– Symulacje wskazują, że szczyt zachorowań na koronawirusa przypadnie na przełom marca i kwietnia – mówił w niedzielę wiceminister zdrowia Waldemar Kraska. Dodał, że w następnych dniach zachorowań będzie zdecydowanie więcej.
– Niestety szczyt zachorowań jest jeszcze przed nami, dzisiejszy wynik jest o 4,5 tys. większy niż z poprzedniej niedzieli, w następnych dniach zachorowań będzie zdecydowanie więcej – powiedział na antenie Polskiego Radia 24 wiceszef resortu zdrowia.
Wiceminister pytany, kiedy nastąpi szczyt zachorowań na Covid-19 wskazał: – Symulacje mówią, że to jest przełom marca i kwietnia.
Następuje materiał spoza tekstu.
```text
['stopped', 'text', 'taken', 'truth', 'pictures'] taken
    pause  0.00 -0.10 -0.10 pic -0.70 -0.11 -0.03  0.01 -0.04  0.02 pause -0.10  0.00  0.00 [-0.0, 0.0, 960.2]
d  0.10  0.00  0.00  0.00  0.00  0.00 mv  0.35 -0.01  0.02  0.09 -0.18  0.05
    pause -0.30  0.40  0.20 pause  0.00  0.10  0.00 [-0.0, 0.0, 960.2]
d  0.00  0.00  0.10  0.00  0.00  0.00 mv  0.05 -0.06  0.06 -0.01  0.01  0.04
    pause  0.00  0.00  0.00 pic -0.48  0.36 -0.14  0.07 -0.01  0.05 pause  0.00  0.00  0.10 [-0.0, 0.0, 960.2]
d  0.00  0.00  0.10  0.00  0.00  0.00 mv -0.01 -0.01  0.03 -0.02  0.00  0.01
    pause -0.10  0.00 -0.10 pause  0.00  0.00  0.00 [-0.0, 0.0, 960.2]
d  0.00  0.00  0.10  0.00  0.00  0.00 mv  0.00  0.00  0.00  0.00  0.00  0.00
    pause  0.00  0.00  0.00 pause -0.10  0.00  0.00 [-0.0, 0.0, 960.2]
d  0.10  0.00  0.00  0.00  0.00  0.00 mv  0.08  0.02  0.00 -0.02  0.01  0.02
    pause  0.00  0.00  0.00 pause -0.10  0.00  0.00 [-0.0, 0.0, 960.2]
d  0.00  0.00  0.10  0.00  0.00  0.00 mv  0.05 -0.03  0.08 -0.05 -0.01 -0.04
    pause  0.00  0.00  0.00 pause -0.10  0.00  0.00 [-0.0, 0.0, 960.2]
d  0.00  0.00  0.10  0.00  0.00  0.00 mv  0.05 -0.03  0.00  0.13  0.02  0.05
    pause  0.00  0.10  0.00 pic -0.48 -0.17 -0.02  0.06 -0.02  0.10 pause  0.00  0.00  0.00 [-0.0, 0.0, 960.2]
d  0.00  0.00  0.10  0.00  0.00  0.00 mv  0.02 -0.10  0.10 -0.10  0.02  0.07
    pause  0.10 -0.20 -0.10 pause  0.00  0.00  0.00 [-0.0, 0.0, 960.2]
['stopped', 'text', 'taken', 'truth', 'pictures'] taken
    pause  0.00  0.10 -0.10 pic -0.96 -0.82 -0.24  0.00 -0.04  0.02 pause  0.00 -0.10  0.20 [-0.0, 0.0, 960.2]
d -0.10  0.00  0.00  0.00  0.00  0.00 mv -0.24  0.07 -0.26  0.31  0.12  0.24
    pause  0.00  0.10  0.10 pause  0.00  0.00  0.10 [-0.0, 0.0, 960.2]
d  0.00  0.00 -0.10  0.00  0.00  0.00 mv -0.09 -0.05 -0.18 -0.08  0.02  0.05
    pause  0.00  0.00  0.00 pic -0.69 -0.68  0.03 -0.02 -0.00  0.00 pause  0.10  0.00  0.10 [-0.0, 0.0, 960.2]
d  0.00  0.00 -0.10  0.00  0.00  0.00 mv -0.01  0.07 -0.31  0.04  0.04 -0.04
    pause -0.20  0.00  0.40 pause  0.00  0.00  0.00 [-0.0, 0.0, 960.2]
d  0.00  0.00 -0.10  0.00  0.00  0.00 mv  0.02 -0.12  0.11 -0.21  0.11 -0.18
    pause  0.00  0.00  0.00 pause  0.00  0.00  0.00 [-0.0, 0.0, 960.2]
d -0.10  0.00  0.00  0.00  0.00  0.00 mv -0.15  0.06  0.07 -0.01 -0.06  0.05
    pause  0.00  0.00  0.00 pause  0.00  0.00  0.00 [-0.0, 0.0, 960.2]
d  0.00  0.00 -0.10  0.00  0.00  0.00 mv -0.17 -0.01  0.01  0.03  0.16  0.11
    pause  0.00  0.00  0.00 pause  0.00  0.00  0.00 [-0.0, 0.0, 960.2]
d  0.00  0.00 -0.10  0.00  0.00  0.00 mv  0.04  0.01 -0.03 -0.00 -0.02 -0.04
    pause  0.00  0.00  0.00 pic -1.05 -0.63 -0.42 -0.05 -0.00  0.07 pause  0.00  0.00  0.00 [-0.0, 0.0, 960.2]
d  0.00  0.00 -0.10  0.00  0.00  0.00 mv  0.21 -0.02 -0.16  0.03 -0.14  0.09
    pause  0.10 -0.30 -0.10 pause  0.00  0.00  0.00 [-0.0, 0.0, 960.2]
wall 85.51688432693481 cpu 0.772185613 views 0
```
Mam nadzieję, że to będzie wcześniej, szczególnie, że od tej soboty działają w całym kraju restrykcje.
W ocenie Kraski wprowadzone obostrzenia powinny przynieść zakładany cel, "czyli zmniejszenie ilości nowych zakażeń". Podkreślił, że przyniosły one zamierzony efekt na Warmii i Mazurach, gdzie zostały wcześniej wprowadzone.
Wiceminister zdrowia zaznaczył, że nowa brytyjska mutacja jest zdecydowanie bardziej zakaźna i bardziej podatni na nią są młodzi ludzie, także dzieci, "czego w poprzednich falach nie obserwowaliśmy".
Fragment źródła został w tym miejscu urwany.